From an 1855 sermon, Spurgeon is recorded as saying, 
...the whole Bible tells us, from beginning to end, that salvation is not by the works of the law, but by the deeds of grace. Martin Luther declared that he constantly preached justification by faith alone, "because," said he, "the people would forget it; so that I was obliged almost to knock my Bible against their heads, to send it into their hearts." So it is true; we constantly forget that salvation is by grace alone.

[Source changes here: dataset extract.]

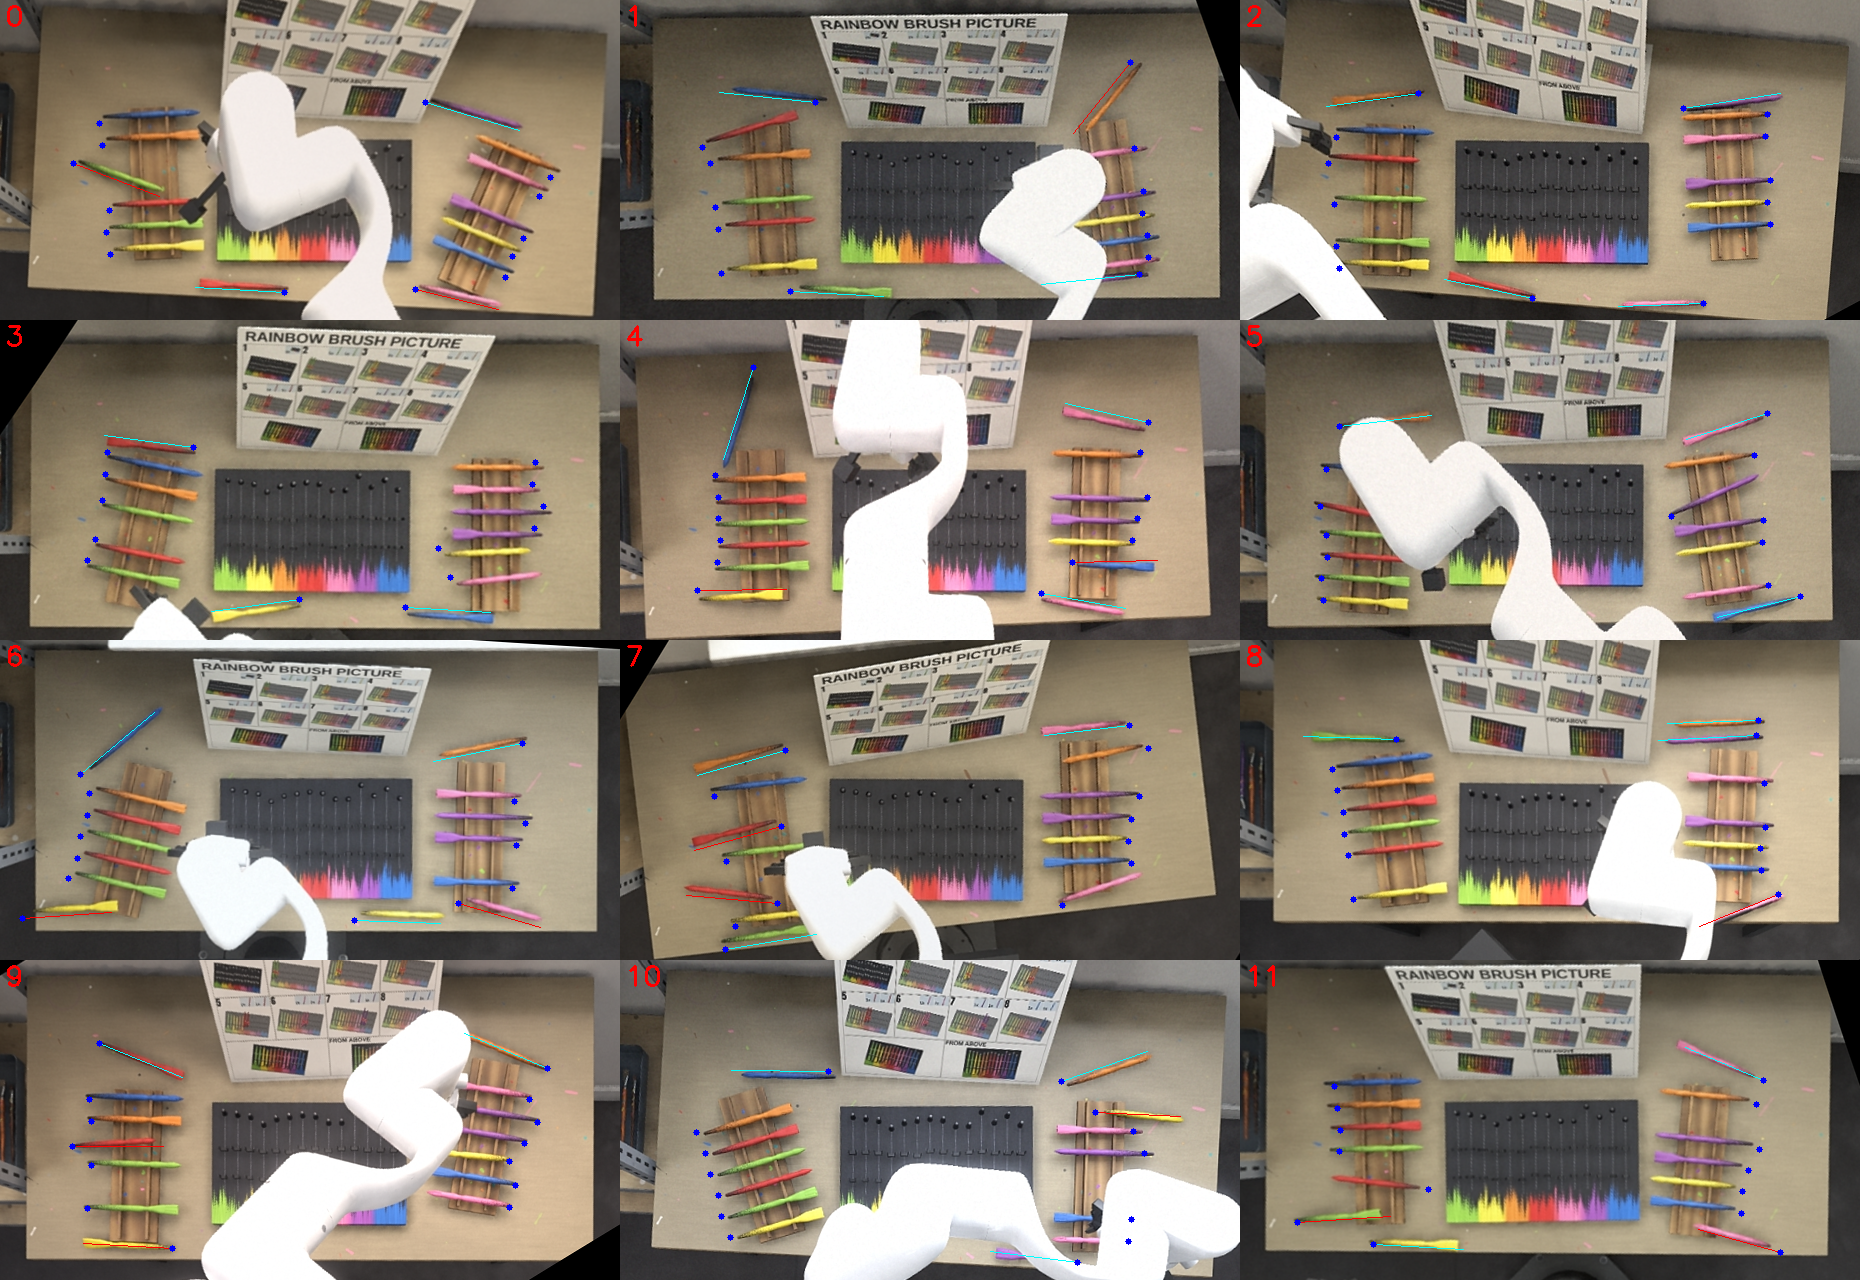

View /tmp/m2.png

The question then becomes: what source did Spurgeon use? Spurgeon's primary language was English. During his time period, there was only a limited pool of Luther's writings available in English. During Spurgeon's lifetime, one of the most popular of Luther's writings available in English was his commentary on Galatians. This blogger rightly identifies a comment from Luther's commentary that seems very likely what Spurgeon had in mind. Luther states,   
Bur here will some men say, the law is divine and holy. Let the law have his glory, but yet no law, be it never so divine and holy, ought to teach me that I am justified, and shall live through it. I grant it may teach me that I ought to love God and my neighbour; also to live in chastity, soberness, patience, etc., but it ought not to show me, how I should be delivered from sin, the devil, death, and hell. Here I must take counsel of the gospel. I must hearken to the gospel, which teacheth me, not what I ought to do, (for that is the proper office of the law,) but what Jesus Christ the Son of God hath done for me : to wit, that He suffered and died to deliver me from sin and death. The gospel willeth me to receive this, and to believe it. And this is the truth of the gospel. It is also the principal article of all Christian doctrine, wherein the knowledge of all godliness consisteth. Most necessary it is, therefore, that we should know this article well, teach it unto others, and beat it into their heads continually. for as it is very tender, so it is soon hurt. This Paul had well tried, and of this have all the godly also good experience. 

Conclusion
The quote in its current popular form does not appear to be an exact quote from Martin Luther, but rather a quote that was originally from his Galatians commentary, used extemporaneously by Spurgeon, and then picked up by a few people in the early 2000's. The only exact way to connect these dots is to specifically ask Derek Webb or the authors of Devotions for Dating Couples about it. Till then, here is Luther from one of his sermons:
The devil is ever on the alert to insinuate all kinds of wickedness into our hearts, and would fain make them as cold as ice. Where God’s Word is not repeatedly proclaimed in sermons, in hymns, in private conversation, so that we may not forget it or become callous towards it, there it is impossible for our hearts, which are burdened with many an earthly pain and sorrow, with wicked purposes and the devil's malicious instigations, not to fail and to fall from Christ. Thus it is an urgent necessity that the preaching of the Gospel continue among us, that we may hear and retain it, otherwise we would soon forget our Lord.